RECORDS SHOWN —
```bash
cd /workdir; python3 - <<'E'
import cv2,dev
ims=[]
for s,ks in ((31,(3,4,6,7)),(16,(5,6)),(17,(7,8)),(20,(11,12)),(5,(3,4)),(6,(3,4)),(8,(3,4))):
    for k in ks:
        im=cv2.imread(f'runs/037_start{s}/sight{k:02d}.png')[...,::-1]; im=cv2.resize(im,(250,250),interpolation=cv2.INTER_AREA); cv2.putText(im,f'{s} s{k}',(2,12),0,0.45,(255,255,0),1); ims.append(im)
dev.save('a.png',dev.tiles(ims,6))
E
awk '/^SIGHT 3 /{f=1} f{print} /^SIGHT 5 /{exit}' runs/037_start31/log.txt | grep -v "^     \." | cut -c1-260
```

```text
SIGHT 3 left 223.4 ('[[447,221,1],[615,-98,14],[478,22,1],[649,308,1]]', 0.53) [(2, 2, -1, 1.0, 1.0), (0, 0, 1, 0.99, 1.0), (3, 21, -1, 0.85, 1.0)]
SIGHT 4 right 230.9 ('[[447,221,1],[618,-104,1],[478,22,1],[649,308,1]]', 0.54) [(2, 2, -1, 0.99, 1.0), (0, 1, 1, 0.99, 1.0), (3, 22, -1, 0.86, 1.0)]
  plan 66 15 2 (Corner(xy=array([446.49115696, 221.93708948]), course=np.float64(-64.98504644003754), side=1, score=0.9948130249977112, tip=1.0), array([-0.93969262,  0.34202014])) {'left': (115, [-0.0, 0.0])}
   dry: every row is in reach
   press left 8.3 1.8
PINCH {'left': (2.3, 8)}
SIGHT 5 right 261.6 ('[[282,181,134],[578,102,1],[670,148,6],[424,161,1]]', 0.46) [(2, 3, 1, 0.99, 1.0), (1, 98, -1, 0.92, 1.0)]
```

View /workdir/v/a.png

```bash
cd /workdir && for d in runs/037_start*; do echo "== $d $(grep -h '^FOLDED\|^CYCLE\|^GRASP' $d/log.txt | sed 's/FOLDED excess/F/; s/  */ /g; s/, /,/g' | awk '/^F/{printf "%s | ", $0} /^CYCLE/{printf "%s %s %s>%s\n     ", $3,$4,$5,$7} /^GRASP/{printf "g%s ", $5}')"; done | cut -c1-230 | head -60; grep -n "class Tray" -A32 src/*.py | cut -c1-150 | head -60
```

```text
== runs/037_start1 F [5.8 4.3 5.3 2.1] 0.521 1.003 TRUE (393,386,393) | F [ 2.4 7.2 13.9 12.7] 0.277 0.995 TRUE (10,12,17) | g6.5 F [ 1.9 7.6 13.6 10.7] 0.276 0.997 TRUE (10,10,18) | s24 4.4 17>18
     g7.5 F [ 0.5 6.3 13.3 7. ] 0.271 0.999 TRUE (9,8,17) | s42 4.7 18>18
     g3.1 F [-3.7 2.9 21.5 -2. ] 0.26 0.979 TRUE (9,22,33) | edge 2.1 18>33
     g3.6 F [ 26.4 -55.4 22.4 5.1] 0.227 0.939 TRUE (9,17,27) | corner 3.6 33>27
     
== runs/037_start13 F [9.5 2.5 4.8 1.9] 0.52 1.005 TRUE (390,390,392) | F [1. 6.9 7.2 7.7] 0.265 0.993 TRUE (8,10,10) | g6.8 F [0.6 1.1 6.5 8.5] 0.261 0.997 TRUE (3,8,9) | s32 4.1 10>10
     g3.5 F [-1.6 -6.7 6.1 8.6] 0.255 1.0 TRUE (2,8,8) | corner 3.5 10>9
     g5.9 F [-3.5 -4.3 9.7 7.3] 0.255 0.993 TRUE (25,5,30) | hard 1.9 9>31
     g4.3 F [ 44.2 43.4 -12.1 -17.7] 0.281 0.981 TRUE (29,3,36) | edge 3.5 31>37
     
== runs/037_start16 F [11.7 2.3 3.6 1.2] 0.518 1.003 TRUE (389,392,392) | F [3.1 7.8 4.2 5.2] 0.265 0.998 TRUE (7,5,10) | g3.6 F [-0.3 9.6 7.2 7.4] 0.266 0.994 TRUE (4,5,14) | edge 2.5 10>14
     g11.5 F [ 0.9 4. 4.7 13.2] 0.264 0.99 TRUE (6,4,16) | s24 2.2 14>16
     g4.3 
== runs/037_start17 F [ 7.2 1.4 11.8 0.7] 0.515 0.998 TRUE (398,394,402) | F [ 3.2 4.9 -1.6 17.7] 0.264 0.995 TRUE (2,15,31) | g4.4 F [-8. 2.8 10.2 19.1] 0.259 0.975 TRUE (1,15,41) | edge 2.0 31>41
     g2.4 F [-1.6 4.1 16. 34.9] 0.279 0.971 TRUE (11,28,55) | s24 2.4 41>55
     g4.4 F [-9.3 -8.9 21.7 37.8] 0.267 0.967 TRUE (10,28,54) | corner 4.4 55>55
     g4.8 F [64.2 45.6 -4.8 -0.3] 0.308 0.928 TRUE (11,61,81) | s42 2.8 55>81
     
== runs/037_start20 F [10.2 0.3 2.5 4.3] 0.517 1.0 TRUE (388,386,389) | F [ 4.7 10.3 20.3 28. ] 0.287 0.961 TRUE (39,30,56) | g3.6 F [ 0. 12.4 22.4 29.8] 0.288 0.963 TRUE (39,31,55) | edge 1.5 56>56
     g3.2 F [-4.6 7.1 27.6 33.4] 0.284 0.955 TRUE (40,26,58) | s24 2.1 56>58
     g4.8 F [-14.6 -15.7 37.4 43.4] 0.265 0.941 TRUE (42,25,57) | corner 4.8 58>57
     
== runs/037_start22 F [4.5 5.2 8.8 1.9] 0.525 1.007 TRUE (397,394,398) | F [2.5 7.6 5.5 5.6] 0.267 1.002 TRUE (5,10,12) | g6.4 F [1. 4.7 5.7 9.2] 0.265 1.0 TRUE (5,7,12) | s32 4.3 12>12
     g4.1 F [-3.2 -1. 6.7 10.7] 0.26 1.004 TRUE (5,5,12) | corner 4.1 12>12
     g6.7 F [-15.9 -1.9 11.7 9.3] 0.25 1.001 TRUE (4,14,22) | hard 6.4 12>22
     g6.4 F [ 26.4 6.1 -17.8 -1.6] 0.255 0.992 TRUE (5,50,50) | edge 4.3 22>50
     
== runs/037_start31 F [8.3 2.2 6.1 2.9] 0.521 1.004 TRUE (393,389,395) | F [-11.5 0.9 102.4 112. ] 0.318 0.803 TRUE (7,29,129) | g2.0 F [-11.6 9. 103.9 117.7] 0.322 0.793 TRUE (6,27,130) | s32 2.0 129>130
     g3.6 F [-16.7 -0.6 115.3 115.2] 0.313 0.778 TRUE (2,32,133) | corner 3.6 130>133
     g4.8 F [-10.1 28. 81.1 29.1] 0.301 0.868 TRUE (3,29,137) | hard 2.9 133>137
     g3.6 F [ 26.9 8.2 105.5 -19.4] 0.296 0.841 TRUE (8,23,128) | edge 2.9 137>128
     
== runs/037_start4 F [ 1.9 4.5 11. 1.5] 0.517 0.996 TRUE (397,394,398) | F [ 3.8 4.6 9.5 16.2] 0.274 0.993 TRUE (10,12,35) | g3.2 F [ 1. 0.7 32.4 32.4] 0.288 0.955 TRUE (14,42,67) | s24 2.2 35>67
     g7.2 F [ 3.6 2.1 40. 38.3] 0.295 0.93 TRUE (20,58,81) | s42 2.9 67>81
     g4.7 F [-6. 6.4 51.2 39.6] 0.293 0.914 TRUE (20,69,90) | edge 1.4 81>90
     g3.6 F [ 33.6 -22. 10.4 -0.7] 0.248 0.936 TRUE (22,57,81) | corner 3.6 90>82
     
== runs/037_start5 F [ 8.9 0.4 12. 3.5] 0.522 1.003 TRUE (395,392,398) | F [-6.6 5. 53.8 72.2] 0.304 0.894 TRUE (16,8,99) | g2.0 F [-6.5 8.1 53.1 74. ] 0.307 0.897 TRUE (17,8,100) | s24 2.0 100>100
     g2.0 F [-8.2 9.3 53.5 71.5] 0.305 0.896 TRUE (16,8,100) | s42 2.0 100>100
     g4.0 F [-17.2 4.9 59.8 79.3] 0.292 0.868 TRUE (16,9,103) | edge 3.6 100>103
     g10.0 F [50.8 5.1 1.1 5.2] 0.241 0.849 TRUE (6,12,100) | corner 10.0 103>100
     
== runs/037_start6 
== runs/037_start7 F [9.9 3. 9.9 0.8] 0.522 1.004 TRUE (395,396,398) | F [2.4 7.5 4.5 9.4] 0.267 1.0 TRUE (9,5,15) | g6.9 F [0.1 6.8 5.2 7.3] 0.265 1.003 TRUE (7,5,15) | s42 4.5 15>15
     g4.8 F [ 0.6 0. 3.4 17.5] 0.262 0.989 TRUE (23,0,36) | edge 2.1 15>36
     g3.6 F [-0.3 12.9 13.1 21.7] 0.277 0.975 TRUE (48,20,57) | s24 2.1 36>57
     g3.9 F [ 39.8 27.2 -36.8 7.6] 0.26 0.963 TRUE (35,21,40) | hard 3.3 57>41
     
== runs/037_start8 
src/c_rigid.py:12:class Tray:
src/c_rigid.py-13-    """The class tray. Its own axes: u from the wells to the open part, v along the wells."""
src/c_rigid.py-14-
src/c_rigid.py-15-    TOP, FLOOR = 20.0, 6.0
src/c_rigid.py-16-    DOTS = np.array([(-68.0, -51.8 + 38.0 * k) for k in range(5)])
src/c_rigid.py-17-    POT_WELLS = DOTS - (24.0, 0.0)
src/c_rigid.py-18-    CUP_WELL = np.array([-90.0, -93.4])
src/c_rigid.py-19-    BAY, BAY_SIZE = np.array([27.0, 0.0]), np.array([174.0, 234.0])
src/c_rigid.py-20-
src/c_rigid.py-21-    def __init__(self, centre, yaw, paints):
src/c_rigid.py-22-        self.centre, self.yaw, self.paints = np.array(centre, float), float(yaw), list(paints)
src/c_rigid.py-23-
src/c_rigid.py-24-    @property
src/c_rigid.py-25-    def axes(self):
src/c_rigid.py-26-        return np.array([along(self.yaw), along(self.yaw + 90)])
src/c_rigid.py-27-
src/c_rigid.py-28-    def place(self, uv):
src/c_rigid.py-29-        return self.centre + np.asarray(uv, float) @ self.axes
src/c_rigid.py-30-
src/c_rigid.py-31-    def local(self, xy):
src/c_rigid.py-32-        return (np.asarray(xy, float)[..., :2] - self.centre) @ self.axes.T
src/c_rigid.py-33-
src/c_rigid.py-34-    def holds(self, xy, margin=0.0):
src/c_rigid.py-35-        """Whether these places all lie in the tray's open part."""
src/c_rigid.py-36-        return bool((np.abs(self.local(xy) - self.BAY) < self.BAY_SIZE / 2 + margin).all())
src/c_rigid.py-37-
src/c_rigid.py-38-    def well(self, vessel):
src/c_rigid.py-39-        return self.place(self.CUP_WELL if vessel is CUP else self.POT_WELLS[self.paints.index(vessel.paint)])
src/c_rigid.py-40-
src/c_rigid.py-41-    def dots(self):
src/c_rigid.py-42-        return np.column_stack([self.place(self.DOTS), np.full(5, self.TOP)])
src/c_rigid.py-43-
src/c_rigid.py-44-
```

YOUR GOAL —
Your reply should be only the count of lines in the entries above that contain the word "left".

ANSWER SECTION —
4